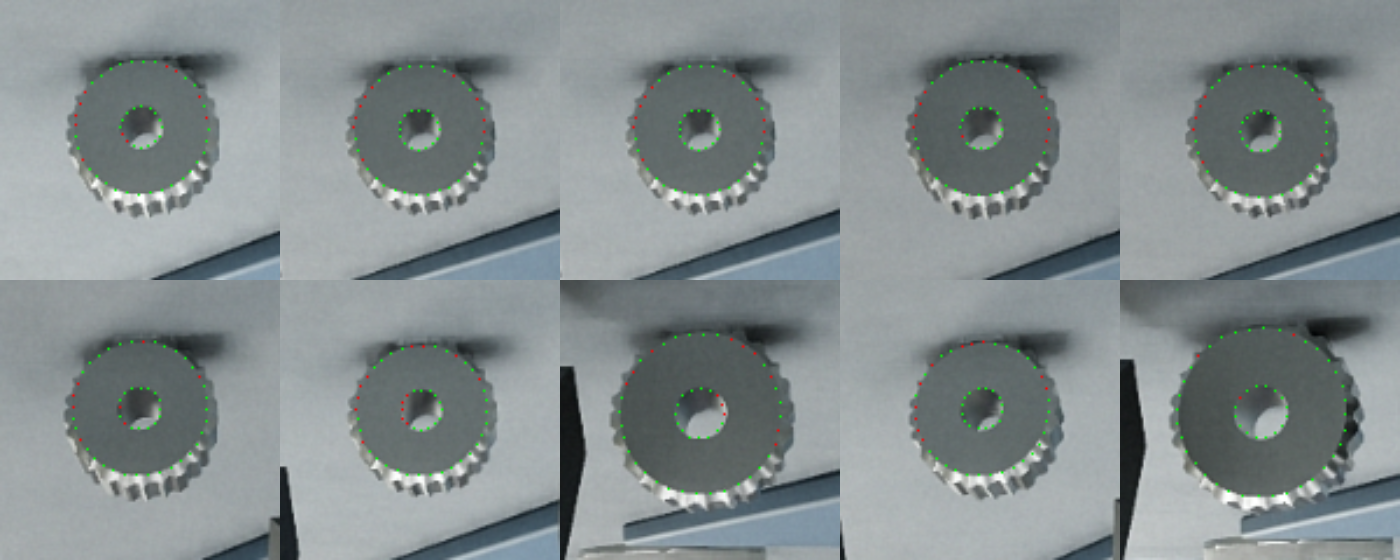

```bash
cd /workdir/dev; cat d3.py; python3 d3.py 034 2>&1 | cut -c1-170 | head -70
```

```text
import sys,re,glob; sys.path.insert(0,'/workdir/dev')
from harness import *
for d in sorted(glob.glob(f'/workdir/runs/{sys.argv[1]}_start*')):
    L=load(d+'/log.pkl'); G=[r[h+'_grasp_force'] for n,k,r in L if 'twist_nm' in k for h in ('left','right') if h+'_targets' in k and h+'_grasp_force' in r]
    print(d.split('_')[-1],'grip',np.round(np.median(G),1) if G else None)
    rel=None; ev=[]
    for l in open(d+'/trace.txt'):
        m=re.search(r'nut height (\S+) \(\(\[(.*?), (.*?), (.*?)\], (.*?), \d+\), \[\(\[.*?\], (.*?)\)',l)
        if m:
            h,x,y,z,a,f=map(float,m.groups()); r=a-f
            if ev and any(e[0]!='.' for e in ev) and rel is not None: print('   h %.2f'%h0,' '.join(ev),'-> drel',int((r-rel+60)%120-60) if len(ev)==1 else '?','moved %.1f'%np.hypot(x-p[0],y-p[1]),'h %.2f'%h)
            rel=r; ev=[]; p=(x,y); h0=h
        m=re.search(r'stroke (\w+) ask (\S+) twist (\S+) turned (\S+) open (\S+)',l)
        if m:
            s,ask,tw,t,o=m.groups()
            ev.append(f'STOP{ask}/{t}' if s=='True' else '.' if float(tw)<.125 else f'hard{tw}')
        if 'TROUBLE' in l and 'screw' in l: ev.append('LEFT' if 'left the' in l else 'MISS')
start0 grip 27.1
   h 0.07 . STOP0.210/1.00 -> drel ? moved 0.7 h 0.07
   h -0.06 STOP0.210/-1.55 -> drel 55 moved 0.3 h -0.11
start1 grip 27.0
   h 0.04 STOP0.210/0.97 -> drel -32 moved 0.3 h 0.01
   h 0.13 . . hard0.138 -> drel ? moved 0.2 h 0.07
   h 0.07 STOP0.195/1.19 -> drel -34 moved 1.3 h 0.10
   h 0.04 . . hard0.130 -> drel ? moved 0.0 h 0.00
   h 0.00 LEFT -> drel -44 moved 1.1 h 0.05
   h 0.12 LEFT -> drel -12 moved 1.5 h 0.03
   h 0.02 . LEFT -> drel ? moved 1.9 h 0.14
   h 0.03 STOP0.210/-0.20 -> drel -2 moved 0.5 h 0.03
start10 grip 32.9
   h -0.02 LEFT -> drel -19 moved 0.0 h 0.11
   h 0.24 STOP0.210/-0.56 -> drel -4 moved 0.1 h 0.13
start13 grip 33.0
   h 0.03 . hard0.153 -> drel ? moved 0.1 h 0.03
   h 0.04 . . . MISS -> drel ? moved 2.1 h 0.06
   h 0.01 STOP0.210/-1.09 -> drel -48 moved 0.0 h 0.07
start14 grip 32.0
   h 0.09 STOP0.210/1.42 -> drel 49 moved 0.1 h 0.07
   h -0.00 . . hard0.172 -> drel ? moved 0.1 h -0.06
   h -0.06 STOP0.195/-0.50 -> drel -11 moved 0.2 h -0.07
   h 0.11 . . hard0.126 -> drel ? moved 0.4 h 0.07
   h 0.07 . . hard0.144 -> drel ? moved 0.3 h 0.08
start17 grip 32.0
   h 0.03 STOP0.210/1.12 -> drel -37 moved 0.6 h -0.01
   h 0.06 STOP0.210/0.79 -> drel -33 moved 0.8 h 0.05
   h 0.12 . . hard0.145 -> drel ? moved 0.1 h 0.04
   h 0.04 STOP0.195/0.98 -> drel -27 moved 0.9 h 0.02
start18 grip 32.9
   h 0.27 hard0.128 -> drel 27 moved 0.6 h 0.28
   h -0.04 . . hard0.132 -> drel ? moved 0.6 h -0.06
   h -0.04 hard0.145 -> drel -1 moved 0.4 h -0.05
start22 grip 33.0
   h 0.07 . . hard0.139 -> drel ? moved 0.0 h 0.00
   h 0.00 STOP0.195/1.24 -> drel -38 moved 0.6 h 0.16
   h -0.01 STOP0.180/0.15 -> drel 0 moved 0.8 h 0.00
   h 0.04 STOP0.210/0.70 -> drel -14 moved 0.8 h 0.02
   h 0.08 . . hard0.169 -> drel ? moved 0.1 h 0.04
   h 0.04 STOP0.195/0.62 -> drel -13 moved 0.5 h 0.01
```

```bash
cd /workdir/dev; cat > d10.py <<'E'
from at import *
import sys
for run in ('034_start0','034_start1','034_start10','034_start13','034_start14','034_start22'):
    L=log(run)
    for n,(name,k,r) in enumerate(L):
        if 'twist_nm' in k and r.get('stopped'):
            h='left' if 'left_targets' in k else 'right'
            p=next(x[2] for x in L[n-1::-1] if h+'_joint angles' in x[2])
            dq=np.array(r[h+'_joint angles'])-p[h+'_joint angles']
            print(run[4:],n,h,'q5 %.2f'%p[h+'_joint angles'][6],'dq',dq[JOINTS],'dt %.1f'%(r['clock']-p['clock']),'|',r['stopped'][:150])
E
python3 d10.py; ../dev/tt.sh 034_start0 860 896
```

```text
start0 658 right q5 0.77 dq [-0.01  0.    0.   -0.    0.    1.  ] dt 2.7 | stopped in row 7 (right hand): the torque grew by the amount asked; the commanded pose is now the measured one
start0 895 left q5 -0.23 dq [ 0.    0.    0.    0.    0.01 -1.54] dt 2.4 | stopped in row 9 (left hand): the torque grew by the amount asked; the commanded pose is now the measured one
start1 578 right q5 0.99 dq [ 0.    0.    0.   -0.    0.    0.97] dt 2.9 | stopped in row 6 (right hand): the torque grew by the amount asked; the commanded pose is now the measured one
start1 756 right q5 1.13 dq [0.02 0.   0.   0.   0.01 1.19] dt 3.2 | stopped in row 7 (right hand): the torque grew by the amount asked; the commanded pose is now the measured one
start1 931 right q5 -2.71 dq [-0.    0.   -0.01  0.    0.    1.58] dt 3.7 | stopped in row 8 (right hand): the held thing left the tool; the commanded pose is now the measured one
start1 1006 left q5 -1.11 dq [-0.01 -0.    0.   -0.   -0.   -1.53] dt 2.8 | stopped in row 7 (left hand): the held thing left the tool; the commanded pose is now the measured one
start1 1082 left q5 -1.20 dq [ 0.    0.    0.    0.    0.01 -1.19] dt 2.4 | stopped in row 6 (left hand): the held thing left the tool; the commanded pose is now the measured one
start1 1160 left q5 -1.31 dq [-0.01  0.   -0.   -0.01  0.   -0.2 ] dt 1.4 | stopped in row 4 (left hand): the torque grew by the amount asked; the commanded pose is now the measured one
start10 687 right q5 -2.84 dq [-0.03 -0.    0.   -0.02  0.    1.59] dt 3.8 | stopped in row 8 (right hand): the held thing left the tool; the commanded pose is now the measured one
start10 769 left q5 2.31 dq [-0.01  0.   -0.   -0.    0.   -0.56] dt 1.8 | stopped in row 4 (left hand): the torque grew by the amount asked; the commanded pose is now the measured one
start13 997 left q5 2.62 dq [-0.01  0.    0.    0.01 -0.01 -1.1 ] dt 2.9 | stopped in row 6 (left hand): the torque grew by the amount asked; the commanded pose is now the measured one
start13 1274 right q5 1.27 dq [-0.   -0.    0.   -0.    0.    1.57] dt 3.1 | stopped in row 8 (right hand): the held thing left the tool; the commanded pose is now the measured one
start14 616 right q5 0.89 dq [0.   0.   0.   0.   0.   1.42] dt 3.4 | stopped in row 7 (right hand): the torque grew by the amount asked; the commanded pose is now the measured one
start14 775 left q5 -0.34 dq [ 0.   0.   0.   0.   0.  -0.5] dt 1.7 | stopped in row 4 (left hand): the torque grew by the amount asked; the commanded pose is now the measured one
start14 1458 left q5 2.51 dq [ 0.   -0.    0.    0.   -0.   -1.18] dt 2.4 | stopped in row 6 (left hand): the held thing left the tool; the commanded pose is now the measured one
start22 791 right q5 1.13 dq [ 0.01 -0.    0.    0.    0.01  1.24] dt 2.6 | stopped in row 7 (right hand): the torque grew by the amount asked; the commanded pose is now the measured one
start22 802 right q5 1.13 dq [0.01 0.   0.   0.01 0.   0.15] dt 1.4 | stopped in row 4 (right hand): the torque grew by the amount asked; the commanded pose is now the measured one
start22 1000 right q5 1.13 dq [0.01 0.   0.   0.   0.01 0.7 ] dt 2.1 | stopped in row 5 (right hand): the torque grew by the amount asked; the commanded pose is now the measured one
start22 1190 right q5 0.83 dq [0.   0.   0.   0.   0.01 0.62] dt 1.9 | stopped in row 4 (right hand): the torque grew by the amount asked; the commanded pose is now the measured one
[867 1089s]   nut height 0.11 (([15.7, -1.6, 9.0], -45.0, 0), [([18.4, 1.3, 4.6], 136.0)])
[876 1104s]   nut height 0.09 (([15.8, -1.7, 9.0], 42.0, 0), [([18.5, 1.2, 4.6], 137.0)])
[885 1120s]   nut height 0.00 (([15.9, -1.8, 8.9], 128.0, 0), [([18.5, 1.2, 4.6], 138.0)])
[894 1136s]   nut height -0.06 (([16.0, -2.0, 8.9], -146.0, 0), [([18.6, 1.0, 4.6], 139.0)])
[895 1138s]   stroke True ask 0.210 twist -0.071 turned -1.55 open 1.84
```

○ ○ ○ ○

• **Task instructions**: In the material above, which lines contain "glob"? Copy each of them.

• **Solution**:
import sys,re,glob; sys.path.insert(0,'/workdir/dev')
for d in sorted(glob.glob(f'/workdir/runs/{sys.argv[1]}_start*')):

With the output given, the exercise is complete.